Die beiden bewegten sich äußerst vorsichtig durch die beeindruckende Idylle. Sie waren auf mysteriöse Weise und ohne ihr Einverständnis auf diesen Planeten gelangt - es war nur wahrscheinlich, dass der Schein trog und ungeahnte Unannehmlichkeiten sie erwarteten.

„Haben Sie eine Vermutung, warum wir hier sind?" fragte die junge Asiatin ihren Vorgesetzten. Allein in seiner Gegenwart fühlte sie sich immer ein wenig verlegen. Sicher war dies ein albernes Gefühl, doch die Befangenheit blieb. Sie fragte sich, warum der Captain sie seinem eigenen Team zugeteilt hatte. Nicht, dass sie T'Pol oder Trip bevorzugt hätte, aber sie hätte doch erwartet, dass Archer diesen Streifzug lieber mit einem Freund unternehmen würde.

„Ich habe nicht die geringste Ahnung", antwortete Jon und musterte das lichte Unterholz. „Aber ich vermisse meine Phasenpistole schmerzlich. Falls uns jemand Böses will - ich habe nicht einmal ein Messer!"

Wirklich niemand an Bord hatte eine Waffe bei sich getragen, als sie plötzlich auf die Oberfläche dieses fremden Planeten gebracht worden waren. Der Alltag auf der Enterprise erforderte solche Maßnahmen einfach nicht.

„Wenn wir hier festsitzen sollten, müssen wir uns etwas einfallen lassen", schloss Hoshi realistisch. „Vielleicht können wir uns Pfeile und Bogen bauen, damit wir uns Fleisch erjagen können."

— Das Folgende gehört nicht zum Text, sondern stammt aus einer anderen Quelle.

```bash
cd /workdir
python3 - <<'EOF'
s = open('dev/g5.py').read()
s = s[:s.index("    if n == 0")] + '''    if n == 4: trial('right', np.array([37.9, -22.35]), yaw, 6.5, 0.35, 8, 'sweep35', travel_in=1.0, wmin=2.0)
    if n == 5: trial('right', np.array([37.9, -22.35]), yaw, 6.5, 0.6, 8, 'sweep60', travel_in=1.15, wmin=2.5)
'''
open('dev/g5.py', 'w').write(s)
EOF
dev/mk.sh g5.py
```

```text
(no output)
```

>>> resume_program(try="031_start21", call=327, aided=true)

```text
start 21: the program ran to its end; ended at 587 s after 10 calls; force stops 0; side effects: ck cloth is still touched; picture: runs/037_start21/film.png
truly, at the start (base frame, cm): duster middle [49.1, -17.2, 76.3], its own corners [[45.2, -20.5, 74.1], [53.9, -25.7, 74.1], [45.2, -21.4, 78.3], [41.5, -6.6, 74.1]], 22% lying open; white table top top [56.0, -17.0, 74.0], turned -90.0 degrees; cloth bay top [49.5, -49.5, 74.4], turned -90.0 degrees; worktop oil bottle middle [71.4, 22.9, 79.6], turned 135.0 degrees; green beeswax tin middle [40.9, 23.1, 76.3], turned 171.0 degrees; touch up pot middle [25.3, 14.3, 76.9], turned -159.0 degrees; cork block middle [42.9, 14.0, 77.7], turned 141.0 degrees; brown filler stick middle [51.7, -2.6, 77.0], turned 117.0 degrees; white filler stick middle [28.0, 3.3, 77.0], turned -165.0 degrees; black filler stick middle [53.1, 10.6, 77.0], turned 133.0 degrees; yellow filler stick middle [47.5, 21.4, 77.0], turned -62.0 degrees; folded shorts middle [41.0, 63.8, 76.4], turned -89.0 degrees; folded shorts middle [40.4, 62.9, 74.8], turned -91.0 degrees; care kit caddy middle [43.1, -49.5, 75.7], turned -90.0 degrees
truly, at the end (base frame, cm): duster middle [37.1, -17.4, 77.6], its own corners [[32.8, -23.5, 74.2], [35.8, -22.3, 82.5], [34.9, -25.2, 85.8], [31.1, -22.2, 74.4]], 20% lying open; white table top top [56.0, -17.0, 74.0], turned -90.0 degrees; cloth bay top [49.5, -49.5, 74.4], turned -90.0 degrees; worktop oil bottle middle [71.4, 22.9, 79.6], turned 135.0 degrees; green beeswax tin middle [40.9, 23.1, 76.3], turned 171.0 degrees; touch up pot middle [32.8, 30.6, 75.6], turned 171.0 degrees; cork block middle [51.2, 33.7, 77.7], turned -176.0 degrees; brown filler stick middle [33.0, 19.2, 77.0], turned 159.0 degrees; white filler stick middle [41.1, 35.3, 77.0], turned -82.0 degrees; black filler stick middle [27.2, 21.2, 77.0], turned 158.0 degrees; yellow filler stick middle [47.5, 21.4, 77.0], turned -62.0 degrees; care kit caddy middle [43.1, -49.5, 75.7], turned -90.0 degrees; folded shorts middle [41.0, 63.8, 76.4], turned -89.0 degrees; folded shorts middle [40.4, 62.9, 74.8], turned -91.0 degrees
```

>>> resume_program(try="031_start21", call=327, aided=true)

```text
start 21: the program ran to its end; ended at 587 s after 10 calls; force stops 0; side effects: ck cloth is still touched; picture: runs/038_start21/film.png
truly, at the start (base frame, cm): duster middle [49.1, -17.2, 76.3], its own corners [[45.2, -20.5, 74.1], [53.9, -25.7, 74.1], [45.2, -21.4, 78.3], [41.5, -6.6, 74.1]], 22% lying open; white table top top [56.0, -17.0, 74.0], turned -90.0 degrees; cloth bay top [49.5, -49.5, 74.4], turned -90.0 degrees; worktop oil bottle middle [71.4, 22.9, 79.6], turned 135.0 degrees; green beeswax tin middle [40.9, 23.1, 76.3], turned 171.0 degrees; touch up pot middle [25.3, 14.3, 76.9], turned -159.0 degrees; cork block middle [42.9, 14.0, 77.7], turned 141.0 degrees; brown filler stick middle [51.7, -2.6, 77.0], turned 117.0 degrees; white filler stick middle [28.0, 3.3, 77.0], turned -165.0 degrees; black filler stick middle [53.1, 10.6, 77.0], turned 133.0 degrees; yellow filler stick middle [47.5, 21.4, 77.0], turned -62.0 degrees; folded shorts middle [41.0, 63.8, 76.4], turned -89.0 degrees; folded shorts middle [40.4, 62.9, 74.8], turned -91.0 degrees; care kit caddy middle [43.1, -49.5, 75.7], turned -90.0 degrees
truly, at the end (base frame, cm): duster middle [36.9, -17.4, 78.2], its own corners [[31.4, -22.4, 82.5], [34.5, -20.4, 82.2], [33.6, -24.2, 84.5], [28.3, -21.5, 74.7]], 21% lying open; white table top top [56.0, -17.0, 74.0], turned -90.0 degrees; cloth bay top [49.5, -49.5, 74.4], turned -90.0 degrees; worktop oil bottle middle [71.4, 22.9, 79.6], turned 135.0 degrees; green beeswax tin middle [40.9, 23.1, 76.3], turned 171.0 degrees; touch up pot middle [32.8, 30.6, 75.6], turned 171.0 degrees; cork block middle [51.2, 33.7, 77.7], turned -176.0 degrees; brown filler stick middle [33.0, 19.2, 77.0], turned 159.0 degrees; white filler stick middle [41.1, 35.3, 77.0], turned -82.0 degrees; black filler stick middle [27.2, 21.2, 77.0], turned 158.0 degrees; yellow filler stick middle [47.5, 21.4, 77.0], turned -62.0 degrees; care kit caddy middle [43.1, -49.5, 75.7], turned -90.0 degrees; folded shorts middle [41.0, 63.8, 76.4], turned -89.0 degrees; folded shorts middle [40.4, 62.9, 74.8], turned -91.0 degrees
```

Jon lächelte. Der Weg war zu schmal, so dass sie hintereinander gingen und die Linguistin sein Gesicht nicht sehen konnte. „Dann wäre es einfacher, Fallen zu stellen. Ich kann mir die Crew schlecht als Höhlenmenschen mit Holzspeeren auf Mammutjagd vorstellen."

Die Erwähnung der imposanten Rüsseltiere bereitete Hoshi einiges Unbehagen. „Sie glauben doch nicht, dass es hier welche gibt, oder?"

Ein Knacken im Geäst lenkte ihn von einer Antwort ab. Beide blickten erschreckt auf, doch es waren nur zwei Eichhörnchen - oder in etwa vergleichbare Tiere - die einander um einen Baumstamm jagten.

„Niedlich", kommentierte Jon. „Scheint eine Art Balzritual zu sein."

Kaum hatte er den Satz beendet, hatte das größere Tier das kleinere eingeholt und trieb es auf den nächstbesten Ast. Dort tanzten die beiden ein paar Augenblicke umeinander herum, bevor sich Jons Vermutung vor ihren Augen bewahrheitete.

„Erstaunlich, dass es doch fast überall auf dieselbe Weise funktioniert", sagte Jon mit einem süffisanten Grinsen.

Hoshi betrachtete die Eichhörnchen mit erröteten Wangen - peinlich berührt weniger wegen deren exhibitionistischer Veranlagung, sondern mehr wegen der Faszination ihres Captains dafür.

Sie überließen das Liebespaar ihrem Vergnügen und folgten dem Pfad und dem Bach, bis der Wald sich lichtete. Der Weg führte auf eine ebene Wiese hinaus, die sich bis zum Horizont erstreckte. Zwischen saftigem knöchelhohen Gras blühten tausende und abertausende winziger weißer und gelber Blumen.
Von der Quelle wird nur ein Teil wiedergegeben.